Шрифт:
Интервал:
Закладка:
Семен улыбнулся.
— На то, матушка, Бог и разум дал, чтобы его творения постигать.
— Ладно, ладно, — отозвалась старуха. — Есть-то хочешь, целый день невесть где пропадал.
И действительно, увлеченный своей удачей, Семен целый день не ел, забыл. А теперь почувствовал голод.
Мать поставила на стол уху и кашу, и Сеня с жадностью принялся за еду.
Должно быть, голод содействовал его мрачным мыслям, потому что по мере того, как он насыщался, настроение его светлело.
«Чего, в самом деле, загрустил, — думал он. — Никогда еще Настя не была так ласкова со мной… А птица, чудная птица!»
И при этой мысли сердце его забилось сильнее.
Ему хотелось поделиться своей радостью с матерью, но он не решался. Он знал, что мать осудит его, скажет, что это против Бога, что это дьявольская сила.
Он вздохнул.
Нет, пусть сперва другие признают, что ж тревожить ее загодя.
Старая Арина с любовью смотрела на сына, но в ее лице виднелась некоторая тревога.
Семен слишком хорошо знал свою мать, чтобы не заметить этого.
— Что с тобой, матушка? — спросил он, кончив есть и принимаясь за квас.
— Ах, Сенюшка, — придвигаясь к сыну, тихо заговорила старуха, — боюсь я за тебя…
— Чего же, матушка? — изумленно спросил Сеня, с любовью глядя на измученное, с выражением вечного испуга в выцветших глазах лицо матери.

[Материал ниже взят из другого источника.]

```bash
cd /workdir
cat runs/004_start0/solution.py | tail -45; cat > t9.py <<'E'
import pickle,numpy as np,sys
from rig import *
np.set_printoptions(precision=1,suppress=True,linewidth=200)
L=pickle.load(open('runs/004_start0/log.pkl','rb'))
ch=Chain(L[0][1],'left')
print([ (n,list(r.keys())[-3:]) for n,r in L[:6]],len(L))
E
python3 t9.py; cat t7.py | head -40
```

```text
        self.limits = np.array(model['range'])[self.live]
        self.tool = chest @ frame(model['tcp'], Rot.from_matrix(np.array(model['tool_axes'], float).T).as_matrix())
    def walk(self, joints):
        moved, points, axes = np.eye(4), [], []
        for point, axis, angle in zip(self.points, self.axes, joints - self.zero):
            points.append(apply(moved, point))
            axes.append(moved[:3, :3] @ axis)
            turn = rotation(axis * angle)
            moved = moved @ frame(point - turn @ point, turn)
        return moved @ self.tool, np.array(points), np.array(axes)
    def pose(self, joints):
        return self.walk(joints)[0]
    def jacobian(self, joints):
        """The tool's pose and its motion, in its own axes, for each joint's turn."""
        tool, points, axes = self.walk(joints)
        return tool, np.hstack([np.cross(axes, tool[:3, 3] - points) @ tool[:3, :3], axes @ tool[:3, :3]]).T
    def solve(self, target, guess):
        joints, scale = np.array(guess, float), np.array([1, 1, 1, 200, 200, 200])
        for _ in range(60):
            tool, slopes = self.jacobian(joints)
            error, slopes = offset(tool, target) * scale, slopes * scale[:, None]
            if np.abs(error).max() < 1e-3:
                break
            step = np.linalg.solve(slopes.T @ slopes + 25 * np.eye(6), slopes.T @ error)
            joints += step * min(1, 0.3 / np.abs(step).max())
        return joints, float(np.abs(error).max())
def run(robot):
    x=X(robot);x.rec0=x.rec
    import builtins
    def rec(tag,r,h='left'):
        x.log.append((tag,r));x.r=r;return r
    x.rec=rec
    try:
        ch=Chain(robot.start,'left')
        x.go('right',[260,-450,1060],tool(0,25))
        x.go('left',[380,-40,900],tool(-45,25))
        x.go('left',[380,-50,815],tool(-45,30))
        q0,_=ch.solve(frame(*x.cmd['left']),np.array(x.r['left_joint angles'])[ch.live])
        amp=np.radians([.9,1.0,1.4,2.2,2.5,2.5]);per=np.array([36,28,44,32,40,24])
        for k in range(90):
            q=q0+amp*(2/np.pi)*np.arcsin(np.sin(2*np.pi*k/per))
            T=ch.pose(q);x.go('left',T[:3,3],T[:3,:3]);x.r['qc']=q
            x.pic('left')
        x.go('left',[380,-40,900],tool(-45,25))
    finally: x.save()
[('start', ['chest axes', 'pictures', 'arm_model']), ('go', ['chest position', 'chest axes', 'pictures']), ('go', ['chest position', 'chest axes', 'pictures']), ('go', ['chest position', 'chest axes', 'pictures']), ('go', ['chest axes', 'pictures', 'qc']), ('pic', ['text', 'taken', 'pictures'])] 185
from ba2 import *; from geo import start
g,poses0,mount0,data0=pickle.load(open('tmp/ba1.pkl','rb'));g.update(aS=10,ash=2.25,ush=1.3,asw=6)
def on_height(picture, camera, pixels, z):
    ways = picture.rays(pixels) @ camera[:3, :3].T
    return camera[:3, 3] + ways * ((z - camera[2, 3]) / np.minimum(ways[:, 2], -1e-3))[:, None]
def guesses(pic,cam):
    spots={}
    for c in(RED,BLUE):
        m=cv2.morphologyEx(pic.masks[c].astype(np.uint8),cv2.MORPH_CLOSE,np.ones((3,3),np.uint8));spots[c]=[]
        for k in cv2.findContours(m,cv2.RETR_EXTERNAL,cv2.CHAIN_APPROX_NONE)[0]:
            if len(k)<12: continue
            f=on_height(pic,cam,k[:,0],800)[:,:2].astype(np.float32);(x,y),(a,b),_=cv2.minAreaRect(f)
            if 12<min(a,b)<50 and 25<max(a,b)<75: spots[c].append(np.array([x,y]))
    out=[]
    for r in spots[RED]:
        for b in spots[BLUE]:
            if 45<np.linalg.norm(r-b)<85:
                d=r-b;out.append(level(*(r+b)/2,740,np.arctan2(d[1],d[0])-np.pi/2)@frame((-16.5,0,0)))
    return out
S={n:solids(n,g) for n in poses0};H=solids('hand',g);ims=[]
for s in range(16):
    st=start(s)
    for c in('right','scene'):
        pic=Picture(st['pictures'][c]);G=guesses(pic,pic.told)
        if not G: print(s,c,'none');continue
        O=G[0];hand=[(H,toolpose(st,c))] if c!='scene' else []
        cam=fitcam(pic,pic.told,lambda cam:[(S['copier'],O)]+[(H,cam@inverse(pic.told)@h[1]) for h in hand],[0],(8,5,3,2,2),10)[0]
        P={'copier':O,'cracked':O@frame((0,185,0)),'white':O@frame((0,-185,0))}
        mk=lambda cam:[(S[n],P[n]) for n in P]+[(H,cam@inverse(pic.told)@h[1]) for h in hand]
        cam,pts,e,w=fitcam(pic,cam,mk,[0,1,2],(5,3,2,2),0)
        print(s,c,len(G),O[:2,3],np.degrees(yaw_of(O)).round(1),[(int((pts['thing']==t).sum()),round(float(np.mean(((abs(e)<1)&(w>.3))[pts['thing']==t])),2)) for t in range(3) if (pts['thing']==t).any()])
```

Вечно в нужде, запуганная своим суровым, хотя любящим мужем, вечно угнетенная и бессловесная, Арина всю свою любовь сосредоточила на единственном сыне. Он унаследовал от отца известные взгляды на жизнь, чистоту души, жажду знания, отвращение к стяжательству, но характером походил на мать. Нежный и робкий, он оживал при каждой ласке, при каждом добром слове, и сейчас же уходил в себя, если видел к себе холодность или недоброжелательное отношение.
— Что же случилось, матушка? — снова спросил он.
— Не добро говорят о тебе, — зашептала старуха, — говорят, прости Господи, что ты не ведомо какими делами занимаешься. Это про твой сарайчик, знаешь?..
— Что же говорить могут, матушка? — с невольной тревогой спросил Сеня.
— Вишь ты, — продолжала старуха, — бают, все там что-то малюет, не колдует ли грешным делом, Господи!
И старуха перекрестилась.
— А Васька Косой, тот чуть не образ снимал, что ты-де ведун, что возьмешь-де кусок дерева, пошепчешь, пошепчешь над ним, он, кусок этот, и полетит!.. Сеня, родной мой, успокой ты меня. Брось ты свой сарайчик, пустим туда свинушек. Места мало, право, Сенюшка, послушал бы в кои веки матери. Не пожелает тебе мать зла!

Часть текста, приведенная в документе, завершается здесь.